On Fri, 2 Apr 2010 22:06:24 -0700 "George Bonser" <gbonser@seven.com> wrote:
-----Original Message----- From: George Bonser [mailto:gbonser@seven.com] Sent: Friday, April 02, 2010 7:53 PM To: John Palmer (NANOG Acct); nanog@nanog.org Subject: RE: legacy /8
They hard part is getting all the end nodes to use IPIP tunneling as their primary protocol by default. It is doable but that is the hard part.
Actually, both methods could exist side by side. If a standard packet arrives, the destination AS is looked up using conventional routing information, it is encapsulated and sent to the destination AS. In other words, a standard packet is assumed to be a legacy address space packet. An encapsulated packet handled in the new way.
But you know, the fact that the network techies has not exactly spent the past 10 years busting down the doors for v6 should tell people something really important. That they are willing to wait until the wolf is at the door to switch means something that needs to be paid your attention. v6 could well be the protocol that broke the Internet because it is sort of like replacing a Jeep with a bus built by Rube Goldberg.
That adoption is so low at this point really says that it has failed.
I think the Y2K incident was an example worth observing. There was a lot of talk about it from at least 1995 onwards. In my experience however proper efforts to address it seemed to only start early to mid 1998, with the first half of 1999 being "crunch time" with the last six months of 1999 left to finalise anything left over.
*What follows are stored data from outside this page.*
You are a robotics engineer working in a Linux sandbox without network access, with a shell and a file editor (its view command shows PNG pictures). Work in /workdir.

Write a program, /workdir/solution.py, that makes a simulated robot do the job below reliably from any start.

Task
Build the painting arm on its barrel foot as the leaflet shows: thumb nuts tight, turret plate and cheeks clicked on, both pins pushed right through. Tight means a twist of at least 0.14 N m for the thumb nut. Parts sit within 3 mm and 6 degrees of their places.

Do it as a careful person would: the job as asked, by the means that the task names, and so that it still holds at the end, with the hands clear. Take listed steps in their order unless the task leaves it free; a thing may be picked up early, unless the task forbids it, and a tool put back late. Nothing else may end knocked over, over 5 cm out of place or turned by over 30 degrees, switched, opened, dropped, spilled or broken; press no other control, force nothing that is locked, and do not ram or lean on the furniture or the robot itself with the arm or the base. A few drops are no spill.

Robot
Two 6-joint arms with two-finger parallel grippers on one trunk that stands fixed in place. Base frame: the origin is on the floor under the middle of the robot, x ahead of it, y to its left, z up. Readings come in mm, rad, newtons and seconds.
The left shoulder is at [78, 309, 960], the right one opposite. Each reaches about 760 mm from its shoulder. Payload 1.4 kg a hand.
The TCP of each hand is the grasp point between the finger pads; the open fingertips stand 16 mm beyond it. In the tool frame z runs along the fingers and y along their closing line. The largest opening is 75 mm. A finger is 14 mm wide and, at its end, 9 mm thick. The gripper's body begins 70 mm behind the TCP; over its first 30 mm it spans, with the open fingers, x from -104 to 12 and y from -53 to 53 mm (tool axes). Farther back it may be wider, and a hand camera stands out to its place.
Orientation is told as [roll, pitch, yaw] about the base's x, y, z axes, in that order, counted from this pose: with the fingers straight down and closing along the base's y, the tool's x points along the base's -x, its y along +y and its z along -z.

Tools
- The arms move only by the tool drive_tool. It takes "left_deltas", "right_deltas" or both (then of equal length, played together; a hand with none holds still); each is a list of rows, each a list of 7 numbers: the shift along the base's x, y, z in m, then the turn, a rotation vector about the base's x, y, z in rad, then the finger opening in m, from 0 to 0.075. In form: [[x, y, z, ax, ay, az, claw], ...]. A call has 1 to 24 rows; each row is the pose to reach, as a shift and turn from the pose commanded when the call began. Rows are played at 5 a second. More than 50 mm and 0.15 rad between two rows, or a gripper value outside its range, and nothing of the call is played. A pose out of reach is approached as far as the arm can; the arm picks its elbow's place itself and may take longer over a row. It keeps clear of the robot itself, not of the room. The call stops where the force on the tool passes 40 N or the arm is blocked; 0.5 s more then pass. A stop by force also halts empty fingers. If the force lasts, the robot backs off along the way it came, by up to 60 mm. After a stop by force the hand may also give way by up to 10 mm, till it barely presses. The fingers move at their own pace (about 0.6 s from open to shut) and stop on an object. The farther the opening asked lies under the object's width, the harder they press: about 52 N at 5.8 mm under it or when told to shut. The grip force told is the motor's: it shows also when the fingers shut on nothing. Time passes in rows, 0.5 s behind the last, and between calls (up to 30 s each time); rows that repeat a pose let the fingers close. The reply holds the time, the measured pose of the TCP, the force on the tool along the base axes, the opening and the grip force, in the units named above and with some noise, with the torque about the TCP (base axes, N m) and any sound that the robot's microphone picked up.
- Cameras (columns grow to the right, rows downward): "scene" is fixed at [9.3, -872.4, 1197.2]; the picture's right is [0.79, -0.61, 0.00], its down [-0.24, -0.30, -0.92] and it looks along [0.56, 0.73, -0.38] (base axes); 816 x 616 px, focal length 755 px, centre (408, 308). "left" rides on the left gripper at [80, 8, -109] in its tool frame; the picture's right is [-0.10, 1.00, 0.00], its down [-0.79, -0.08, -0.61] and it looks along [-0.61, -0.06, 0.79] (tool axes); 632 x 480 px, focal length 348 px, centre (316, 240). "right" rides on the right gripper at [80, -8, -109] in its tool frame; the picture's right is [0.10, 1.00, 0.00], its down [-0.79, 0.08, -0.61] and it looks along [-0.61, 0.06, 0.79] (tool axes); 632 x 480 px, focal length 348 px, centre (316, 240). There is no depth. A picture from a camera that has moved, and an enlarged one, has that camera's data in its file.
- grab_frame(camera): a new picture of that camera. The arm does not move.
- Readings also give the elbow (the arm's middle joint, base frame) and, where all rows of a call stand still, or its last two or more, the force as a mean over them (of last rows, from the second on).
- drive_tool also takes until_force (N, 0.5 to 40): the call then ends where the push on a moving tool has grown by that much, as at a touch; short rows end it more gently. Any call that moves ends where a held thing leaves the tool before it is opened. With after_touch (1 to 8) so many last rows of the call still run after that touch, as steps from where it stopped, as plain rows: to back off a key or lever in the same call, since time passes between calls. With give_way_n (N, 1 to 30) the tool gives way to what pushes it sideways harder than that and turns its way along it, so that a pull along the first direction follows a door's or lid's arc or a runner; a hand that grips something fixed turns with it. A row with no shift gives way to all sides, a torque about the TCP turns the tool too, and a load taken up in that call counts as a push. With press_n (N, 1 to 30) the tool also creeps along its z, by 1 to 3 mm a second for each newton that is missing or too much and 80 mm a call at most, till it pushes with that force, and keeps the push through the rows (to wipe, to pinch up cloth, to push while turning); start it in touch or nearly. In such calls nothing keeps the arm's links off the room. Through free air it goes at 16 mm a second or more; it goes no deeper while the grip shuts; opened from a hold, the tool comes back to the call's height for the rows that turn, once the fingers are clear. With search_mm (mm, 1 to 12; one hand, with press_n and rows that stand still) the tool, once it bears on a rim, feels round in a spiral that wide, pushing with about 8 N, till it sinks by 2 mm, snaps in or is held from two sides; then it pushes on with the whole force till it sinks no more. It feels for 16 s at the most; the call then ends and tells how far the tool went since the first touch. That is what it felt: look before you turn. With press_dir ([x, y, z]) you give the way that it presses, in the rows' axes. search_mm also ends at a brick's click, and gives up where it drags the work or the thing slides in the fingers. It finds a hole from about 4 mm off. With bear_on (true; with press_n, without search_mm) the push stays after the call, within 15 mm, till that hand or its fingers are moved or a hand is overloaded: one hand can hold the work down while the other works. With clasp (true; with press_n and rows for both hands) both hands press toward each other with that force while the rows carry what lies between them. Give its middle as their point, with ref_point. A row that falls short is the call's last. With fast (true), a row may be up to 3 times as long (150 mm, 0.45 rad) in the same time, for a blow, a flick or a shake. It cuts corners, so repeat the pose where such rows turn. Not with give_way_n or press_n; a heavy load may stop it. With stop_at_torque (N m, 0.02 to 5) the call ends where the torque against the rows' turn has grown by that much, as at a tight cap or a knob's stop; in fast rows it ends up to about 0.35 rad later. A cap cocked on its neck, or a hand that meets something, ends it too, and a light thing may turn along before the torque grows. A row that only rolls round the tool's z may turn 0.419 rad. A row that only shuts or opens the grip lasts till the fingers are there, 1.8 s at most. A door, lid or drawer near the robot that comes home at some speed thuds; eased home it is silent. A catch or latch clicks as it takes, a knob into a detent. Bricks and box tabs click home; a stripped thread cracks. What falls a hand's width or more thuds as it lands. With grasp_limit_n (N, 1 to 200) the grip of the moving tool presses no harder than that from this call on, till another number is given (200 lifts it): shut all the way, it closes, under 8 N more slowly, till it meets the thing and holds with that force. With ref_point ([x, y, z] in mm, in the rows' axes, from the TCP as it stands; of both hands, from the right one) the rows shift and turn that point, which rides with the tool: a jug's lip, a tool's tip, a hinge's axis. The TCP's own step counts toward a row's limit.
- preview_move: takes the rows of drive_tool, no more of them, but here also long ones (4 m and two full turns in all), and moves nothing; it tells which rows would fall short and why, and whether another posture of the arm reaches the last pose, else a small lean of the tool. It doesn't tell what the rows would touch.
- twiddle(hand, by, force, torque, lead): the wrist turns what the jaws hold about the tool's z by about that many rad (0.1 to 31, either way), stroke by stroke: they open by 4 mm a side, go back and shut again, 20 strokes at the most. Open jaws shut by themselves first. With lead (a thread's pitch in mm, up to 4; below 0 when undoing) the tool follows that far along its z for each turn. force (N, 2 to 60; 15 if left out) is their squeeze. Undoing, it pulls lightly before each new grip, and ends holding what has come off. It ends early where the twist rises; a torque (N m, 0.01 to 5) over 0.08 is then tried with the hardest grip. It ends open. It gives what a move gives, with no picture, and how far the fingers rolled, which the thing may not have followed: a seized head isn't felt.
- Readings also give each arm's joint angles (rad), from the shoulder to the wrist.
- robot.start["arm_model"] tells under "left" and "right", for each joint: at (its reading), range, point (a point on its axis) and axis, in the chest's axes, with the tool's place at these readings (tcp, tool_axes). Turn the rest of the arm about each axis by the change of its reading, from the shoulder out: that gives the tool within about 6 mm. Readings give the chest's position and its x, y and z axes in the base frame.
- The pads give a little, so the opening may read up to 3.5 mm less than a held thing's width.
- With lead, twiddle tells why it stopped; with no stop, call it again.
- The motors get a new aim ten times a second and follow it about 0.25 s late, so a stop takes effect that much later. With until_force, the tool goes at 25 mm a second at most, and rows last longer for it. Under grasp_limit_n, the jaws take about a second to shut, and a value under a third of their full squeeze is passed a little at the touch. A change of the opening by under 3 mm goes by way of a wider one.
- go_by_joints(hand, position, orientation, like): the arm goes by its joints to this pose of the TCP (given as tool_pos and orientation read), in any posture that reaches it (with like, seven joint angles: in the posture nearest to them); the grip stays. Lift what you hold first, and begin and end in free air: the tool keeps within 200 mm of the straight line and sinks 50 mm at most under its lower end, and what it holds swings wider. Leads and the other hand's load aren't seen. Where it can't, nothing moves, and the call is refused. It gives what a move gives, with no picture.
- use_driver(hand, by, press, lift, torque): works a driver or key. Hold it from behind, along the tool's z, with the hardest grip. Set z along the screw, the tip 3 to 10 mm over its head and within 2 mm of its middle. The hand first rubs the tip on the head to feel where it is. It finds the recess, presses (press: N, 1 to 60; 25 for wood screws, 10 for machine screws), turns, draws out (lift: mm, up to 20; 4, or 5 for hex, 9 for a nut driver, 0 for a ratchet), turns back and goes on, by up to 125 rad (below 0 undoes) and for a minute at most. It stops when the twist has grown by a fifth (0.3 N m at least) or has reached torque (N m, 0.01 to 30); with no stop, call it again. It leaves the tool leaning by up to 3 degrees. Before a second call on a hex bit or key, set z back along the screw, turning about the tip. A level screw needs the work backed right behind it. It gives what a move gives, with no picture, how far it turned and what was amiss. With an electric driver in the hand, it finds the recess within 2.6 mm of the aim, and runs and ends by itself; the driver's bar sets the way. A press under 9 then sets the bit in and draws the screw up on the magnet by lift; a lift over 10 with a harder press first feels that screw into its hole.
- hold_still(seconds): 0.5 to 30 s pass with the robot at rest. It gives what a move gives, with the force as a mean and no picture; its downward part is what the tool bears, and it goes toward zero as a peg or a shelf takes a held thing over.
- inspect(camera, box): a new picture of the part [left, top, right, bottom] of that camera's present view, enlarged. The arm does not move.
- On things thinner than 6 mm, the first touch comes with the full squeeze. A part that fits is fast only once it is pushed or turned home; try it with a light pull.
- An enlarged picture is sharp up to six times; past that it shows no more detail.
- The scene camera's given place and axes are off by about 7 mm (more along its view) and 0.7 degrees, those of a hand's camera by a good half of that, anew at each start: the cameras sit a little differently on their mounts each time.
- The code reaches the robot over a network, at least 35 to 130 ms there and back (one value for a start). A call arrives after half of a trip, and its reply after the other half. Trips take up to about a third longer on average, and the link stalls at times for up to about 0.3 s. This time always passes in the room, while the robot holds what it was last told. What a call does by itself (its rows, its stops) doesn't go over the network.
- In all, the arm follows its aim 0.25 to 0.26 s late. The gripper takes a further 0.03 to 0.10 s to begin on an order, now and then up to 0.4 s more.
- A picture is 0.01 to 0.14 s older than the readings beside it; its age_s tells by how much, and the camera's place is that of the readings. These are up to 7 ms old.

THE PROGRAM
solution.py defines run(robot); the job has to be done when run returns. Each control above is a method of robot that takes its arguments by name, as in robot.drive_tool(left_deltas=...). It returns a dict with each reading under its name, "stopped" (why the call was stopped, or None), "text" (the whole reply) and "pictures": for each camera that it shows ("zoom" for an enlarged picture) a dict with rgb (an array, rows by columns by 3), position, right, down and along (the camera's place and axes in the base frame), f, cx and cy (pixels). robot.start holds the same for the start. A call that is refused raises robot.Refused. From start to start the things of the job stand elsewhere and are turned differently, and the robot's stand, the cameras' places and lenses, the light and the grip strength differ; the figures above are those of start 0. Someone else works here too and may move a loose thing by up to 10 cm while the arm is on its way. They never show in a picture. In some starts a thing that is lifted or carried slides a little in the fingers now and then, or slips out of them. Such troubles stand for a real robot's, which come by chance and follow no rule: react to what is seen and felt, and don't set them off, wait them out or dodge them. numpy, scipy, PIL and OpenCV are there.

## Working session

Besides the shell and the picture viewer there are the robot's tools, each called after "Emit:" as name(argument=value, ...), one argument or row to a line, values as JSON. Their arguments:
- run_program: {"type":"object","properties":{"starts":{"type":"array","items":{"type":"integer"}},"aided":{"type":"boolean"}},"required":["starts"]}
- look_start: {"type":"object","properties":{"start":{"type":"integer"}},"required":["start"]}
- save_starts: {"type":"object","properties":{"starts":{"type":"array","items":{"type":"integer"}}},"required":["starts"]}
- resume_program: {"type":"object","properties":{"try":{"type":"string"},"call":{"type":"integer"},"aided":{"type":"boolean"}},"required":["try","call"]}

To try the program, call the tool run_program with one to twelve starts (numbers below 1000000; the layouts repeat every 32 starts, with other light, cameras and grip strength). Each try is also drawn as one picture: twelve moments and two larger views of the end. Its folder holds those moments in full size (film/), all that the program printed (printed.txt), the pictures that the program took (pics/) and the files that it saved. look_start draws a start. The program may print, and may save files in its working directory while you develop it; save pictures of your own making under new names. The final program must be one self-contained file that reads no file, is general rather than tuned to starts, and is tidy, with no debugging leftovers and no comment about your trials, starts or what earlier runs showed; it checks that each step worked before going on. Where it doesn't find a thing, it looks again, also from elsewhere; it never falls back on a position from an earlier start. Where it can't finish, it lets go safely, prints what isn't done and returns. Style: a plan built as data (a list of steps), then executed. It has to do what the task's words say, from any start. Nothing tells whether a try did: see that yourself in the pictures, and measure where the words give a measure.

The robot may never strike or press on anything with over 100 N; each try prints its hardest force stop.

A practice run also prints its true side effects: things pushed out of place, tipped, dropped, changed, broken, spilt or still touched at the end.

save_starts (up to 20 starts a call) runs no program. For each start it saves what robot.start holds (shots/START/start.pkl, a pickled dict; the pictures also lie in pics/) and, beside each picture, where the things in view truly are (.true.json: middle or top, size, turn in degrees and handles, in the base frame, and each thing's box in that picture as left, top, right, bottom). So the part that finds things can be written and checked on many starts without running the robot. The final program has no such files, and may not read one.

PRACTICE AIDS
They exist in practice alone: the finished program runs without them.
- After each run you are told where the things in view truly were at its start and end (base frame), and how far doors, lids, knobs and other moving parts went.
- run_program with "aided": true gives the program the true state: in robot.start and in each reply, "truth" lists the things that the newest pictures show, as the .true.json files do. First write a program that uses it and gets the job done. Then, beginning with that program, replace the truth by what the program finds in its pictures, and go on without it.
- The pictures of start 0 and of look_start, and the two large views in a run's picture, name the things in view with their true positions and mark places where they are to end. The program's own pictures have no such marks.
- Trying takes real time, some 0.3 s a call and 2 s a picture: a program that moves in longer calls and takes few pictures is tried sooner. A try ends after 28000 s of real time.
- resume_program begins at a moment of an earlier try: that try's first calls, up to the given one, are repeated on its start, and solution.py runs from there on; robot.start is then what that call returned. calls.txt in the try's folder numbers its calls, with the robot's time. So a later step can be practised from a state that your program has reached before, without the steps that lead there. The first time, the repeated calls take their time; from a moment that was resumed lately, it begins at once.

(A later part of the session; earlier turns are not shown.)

IPv6 seems to be following a similar time line - we're around two years away from running out of IPv4 addresses, and there now seems to be a lot more discussion, planning and implementation happening in recent times than there has been in the last 5 years. Y2K was a bit different though - there was no alternative other than fixing it. "Carrier grade NAT" didn't exist for YY fields, so there is no actual deadline for IPv6 like there was for Y2K. I think that is what is leaving room for people to think they don't have to deploy it soon, or that it has failed. Regards, Mark.